Tuesday, 8 March 2011

When The Lights Go Out

Implicit in the idea of ‘archetypes’ is the possibility of ambivalence, the bipolarity of light and dark – also, there is the possibility of mortality, for archetypal influences can wax and wane or ebb and flow, like tidal forces, like everything in nature. If the world is an imperfect place, then the archetypes are correspondingly imperfect (natural): it is unrealistic to assume, like Plato, when he devised his scheme of ‘ideas’, that the archetypal world is a transcendent sphere of ultimate, supreme perfection. It is necessary to criticise this Platonic delusion, crucial to expose this mystique of ‘perfection’ and purity. But, even in a secular society, there will be a reluctance to deconstruct any proposition of this kind because humanity is so desperate to escape the curse of endurance.
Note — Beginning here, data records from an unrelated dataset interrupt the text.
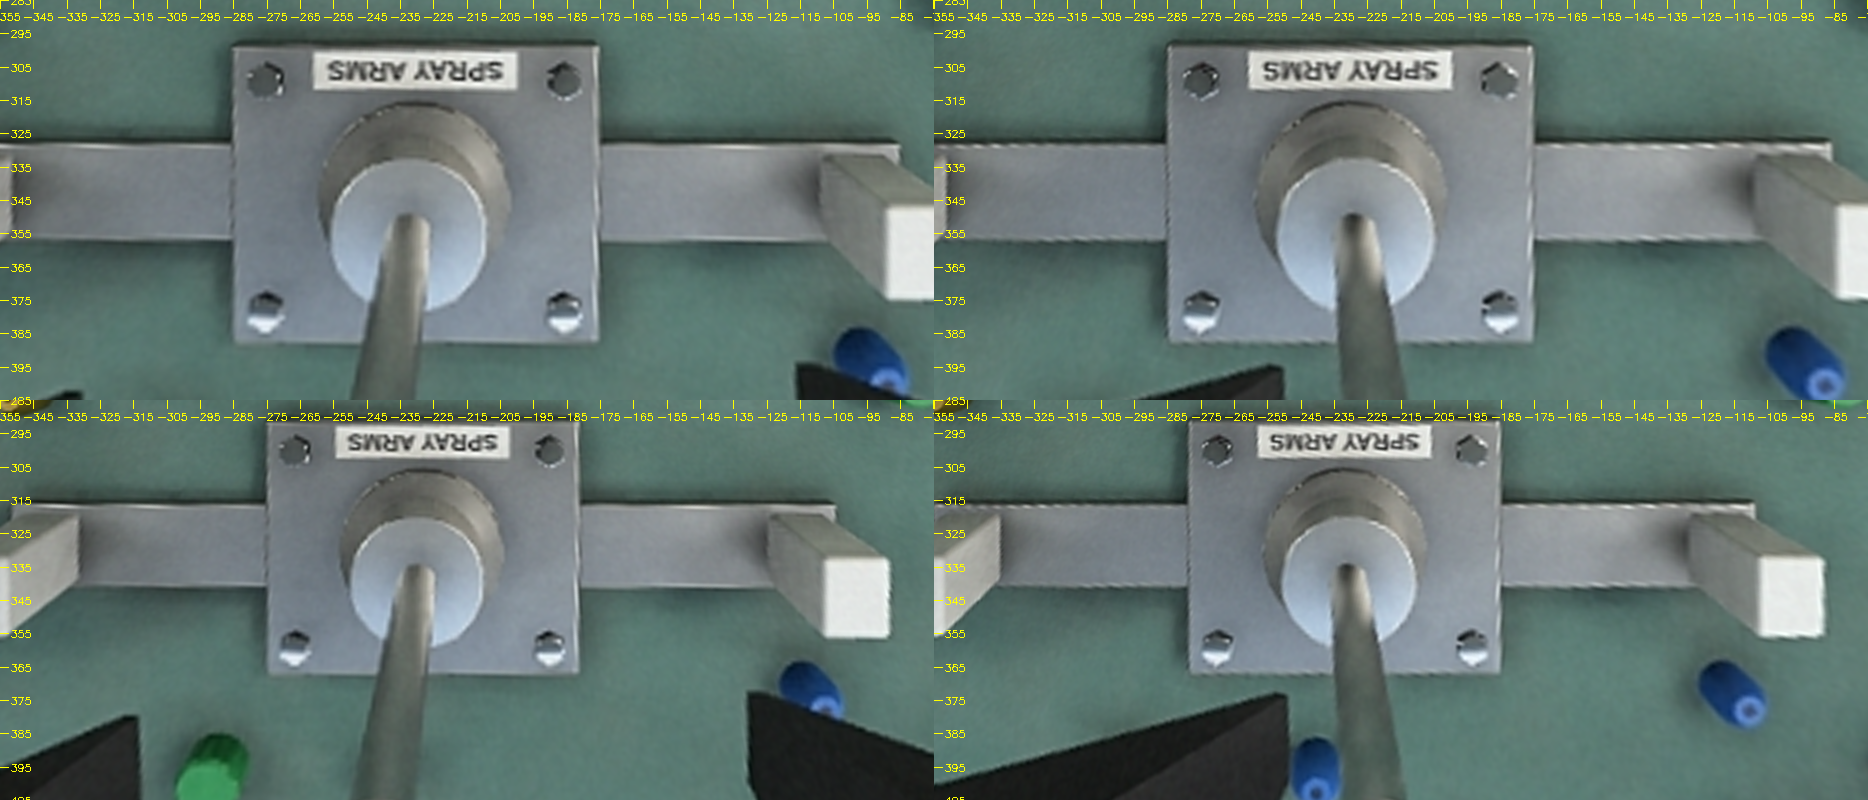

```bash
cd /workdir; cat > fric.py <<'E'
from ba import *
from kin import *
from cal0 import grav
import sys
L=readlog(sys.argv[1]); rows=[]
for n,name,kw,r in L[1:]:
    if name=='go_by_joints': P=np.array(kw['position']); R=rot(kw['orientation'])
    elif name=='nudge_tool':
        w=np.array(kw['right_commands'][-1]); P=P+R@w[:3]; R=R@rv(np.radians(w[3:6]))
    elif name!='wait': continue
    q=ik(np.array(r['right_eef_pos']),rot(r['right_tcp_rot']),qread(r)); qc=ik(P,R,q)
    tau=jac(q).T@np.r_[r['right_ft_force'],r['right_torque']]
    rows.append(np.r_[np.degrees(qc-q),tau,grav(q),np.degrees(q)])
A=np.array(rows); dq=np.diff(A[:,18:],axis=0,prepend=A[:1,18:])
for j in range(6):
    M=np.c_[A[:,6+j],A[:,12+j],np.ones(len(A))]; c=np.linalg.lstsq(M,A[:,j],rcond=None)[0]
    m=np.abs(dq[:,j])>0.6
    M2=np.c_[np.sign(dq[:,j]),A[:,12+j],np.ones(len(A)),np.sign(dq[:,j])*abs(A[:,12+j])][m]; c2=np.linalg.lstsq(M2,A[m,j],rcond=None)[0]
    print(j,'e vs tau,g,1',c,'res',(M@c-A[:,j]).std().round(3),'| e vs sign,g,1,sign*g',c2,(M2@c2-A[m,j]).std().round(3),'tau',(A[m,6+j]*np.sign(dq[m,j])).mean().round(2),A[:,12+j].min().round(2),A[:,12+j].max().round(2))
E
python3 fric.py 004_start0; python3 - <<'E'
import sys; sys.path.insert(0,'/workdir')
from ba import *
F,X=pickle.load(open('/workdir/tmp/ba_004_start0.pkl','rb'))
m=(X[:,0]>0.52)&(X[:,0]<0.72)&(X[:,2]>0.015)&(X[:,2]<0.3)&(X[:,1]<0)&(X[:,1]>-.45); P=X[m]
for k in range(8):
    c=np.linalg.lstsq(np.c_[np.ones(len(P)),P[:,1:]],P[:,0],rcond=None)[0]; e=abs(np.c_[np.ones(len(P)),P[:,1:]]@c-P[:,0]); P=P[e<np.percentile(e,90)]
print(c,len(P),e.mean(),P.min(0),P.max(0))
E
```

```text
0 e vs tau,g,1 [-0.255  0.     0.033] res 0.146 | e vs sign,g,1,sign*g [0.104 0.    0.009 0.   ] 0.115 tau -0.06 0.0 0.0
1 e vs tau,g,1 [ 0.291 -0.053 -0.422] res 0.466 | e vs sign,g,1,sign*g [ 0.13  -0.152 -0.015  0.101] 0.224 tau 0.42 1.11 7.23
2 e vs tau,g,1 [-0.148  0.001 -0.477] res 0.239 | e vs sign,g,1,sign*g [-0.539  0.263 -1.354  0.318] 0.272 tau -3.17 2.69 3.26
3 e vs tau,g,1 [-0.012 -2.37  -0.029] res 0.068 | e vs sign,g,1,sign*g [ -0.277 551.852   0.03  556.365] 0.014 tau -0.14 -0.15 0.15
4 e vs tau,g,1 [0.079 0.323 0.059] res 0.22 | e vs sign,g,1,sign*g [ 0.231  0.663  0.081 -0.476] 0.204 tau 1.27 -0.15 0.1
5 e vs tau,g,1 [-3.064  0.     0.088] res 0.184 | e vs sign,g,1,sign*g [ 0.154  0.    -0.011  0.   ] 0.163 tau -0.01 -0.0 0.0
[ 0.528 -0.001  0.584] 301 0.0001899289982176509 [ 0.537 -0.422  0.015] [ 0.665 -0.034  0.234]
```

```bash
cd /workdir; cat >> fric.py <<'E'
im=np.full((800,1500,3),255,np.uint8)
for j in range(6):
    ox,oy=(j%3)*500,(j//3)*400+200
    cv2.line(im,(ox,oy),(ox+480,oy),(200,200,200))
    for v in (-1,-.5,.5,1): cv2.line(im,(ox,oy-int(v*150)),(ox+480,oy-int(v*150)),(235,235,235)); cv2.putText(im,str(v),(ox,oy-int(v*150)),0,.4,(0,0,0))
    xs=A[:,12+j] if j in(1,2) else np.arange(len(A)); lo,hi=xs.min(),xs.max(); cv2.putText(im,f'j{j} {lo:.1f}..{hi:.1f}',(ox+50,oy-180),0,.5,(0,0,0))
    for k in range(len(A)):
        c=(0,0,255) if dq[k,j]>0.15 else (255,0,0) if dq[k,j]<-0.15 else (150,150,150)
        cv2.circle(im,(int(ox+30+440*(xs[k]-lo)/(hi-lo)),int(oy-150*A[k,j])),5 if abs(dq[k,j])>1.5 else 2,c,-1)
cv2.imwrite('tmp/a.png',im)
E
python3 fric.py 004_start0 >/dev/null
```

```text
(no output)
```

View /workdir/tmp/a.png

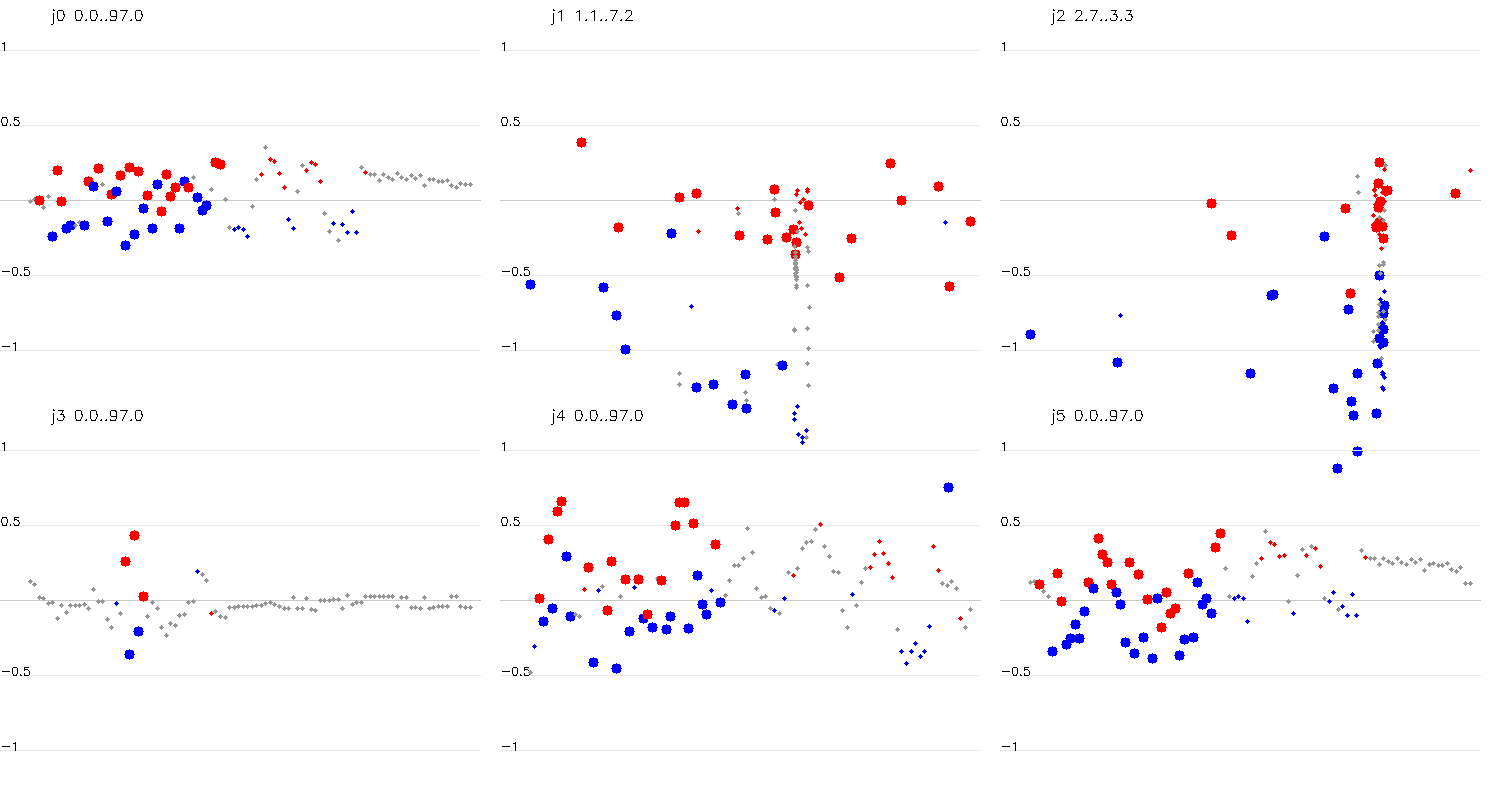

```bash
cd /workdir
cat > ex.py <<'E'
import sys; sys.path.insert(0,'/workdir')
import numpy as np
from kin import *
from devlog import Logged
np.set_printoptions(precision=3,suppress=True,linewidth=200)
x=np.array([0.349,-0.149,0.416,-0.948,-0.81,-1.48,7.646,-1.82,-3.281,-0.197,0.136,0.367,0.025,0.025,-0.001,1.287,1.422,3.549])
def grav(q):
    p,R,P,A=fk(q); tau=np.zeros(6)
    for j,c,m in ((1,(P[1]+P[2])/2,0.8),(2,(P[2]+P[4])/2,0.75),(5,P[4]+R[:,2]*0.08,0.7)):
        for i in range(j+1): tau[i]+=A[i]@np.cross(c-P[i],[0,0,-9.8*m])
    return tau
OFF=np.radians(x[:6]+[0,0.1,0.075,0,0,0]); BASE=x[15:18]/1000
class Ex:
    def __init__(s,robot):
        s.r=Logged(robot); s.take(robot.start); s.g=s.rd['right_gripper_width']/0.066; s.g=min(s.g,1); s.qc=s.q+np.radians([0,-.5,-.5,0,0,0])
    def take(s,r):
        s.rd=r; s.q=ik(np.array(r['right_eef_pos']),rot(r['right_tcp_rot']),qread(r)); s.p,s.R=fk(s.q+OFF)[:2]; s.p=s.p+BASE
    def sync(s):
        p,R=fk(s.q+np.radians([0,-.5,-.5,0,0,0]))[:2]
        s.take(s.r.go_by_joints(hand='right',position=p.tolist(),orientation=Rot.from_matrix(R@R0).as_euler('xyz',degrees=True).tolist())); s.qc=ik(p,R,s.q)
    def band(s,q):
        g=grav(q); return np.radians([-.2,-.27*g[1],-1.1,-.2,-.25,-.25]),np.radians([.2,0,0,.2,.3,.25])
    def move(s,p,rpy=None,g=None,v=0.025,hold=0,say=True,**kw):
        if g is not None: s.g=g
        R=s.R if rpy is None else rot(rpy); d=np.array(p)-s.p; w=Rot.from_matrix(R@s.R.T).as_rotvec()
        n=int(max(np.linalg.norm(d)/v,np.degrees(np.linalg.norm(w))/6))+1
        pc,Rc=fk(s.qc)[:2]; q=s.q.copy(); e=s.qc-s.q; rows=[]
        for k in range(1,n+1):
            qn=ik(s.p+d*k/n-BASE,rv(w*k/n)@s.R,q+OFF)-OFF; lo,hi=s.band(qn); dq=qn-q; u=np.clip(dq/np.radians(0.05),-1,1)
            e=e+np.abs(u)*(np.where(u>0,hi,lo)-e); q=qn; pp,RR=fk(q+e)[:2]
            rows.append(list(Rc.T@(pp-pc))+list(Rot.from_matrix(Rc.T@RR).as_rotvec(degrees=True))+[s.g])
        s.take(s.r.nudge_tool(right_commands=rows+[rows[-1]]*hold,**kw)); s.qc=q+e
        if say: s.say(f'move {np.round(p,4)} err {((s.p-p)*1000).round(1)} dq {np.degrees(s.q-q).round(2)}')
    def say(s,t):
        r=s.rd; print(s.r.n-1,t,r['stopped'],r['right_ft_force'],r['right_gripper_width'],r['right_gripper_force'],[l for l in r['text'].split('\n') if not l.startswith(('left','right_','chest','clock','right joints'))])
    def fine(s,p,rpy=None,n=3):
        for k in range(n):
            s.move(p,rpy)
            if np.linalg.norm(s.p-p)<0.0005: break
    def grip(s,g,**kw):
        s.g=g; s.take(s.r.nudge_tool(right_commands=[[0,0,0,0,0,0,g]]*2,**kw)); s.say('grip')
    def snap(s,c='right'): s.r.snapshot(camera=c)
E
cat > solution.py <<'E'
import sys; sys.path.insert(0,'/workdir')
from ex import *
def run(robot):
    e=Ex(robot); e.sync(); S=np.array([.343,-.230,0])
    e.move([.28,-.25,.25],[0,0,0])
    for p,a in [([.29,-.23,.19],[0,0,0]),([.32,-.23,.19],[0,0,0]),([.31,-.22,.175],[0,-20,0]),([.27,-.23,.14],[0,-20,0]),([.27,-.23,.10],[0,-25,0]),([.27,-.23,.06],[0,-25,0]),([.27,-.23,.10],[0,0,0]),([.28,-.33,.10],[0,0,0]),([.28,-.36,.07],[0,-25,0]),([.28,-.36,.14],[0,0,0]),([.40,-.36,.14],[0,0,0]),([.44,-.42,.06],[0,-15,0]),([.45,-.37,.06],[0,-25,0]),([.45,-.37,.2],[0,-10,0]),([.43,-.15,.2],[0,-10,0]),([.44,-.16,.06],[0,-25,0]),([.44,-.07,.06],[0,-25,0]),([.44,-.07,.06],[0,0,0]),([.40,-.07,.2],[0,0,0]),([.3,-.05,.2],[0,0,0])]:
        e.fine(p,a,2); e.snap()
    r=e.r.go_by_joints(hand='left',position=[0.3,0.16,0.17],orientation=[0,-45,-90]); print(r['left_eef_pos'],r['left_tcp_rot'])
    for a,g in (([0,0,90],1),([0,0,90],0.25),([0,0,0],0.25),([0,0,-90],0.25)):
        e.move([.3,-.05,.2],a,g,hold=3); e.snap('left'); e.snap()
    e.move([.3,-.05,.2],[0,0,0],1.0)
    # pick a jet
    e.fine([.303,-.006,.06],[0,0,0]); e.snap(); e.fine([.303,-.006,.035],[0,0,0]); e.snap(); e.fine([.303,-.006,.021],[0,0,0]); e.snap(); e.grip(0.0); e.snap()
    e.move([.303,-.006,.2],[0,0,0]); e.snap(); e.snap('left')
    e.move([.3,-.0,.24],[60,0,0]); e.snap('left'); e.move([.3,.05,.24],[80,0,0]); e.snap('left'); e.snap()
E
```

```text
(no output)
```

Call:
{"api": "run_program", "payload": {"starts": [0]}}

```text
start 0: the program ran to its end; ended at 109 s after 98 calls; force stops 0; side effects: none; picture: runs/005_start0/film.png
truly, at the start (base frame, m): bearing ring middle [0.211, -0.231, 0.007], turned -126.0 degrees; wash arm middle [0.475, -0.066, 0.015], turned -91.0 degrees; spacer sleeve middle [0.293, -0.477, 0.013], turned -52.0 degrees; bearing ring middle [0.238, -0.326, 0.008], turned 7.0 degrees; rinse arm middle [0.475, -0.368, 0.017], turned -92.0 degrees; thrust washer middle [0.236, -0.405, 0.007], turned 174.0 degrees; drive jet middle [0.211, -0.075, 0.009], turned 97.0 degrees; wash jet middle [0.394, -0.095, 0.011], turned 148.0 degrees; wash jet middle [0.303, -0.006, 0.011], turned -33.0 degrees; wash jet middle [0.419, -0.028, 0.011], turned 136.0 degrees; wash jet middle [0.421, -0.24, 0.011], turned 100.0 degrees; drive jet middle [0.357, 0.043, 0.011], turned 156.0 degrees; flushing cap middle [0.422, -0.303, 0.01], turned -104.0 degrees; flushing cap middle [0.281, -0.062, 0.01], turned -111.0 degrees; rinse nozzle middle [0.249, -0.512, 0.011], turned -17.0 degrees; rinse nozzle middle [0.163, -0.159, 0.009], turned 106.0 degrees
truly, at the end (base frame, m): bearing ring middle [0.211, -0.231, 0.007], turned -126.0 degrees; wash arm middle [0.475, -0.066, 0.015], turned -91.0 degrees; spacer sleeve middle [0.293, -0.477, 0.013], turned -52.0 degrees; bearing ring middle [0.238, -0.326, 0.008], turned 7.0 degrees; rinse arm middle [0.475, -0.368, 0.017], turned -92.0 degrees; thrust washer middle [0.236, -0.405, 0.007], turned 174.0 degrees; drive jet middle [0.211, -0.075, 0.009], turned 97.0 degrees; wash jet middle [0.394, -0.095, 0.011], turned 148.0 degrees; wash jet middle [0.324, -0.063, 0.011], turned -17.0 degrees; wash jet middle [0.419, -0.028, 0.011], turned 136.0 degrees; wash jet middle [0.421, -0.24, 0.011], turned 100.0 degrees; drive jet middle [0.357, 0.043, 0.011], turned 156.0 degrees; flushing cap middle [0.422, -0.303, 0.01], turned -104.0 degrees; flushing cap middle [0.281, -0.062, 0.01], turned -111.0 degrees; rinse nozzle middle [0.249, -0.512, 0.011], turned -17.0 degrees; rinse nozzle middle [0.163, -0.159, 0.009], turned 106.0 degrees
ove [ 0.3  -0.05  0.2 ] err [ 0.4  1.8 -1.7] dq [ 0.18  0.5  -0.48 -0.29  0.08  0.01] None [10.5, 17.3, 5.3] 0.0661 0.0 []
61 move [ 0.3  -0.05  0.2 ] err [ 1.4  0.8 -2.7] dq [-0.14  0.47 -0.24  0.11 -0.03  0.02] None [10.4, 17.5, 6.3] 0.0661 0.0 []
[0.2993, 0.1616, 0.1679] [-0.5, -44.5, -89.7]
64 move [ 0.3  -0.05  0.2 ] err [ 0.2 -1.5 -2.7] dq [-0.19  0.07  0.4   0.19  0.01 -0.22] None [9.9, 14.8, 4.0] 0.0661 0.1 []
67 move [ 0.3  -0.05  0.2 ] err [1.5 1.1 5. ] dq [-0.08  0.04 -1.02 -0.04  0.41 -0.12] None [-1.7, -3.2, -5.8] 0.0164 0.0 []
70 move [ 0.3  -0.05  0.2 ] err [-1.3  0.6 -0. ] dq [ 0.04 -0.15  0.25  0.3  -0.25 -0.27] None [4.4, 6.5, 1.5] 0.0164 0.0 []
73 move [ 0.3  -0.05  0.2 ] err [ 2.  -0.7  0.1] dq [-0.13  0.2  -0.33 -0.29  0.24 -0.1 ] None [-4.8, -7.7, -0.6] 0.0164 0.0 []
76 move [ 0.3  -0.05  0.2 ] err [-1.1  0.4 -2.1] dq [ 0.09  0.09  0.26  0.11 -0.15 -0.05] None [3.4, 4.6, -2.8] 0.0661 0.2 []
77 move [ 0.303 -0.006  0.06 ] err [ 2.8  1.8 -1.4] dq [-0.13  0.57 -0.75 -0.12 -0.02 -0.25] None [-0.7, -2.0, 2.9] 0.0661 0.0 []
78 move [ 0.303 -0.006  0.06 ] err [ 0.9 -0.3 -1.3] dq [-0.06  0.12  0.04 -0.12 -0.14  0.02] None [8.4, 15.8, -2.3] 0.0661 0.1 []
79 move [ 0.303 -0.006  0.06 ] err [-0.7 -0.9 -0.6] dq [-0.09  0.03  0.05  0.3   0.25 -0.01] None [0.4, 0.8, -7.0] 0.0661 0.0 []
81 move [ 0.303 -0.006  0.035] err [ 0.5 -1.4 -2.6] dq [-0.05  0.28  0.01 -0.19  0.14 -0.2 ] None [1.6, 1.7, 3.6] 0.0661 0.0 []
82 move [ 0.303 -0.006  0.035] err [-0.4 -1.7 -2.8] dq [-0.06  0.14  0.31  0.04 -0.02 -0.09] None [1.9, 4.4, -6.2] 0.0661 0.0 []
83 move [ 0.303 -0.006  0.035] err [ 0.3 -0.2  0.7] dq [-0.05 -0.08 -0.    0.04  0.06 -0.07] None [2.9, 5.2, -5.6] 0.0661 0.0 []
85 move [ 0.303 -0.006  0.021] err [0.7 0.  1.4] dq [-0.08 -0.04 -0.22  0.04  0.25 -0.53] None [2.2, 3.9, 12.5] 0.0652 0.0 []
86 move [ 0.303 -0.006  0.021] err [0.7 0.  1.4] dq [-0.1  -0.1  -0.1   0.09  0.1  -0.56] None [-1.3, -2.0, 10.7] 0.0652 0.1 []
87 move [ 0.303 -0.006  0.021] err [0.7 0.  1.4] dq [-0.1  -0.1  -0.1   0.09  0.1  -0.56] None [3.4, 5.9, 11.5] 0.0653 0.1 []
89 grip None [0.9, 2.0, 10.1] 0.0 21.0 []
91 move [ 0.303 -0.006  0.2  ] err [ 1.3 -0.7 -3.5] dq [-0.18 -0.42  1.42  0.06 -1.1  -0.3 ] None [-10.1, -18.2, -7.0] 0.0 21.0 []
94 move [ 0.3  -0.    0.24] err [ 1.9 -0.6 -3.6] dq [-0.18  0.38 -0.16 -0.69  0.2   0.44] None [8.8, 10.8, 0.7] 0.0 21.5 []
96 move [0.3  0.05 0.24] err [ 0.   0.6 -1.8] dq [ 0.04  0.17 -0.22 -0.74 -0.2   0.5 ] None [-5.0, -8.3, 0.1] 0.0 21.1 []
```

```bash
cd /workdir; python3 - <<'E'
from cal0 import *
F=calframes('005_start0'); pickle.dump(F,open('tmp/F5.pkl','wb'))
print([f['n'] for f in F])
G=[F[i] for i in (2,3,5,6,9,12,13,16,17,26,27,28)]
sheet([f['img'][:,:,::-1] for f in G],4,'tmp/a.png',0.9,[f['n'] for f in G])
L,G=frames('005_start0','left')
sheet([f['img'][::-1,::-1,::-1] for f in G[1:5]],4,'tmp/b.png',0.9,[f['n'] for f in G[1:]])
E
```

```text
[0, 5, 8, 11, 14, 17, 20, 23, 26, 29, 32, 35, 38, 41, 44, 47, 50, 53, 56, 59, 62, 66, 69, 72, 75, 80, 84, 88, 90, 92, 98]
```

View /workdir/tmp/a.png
Any straw in the wind, any ‘insight’ confirming the universe we know as ‘fallen’, or a pale reflection of a better, happier place beyond suffering and degeneration, becomes more precious than holy writ and believed even more tenaciously.
The shadows on the wall of our cosy, little cave are our own ‘ideas’ – shallow and superficial intellectual speculations, ideological snares and distractions, nothing more – we are the sole occupants. When the cave is blocked by an avalanche, what then? What happens when the lights go out?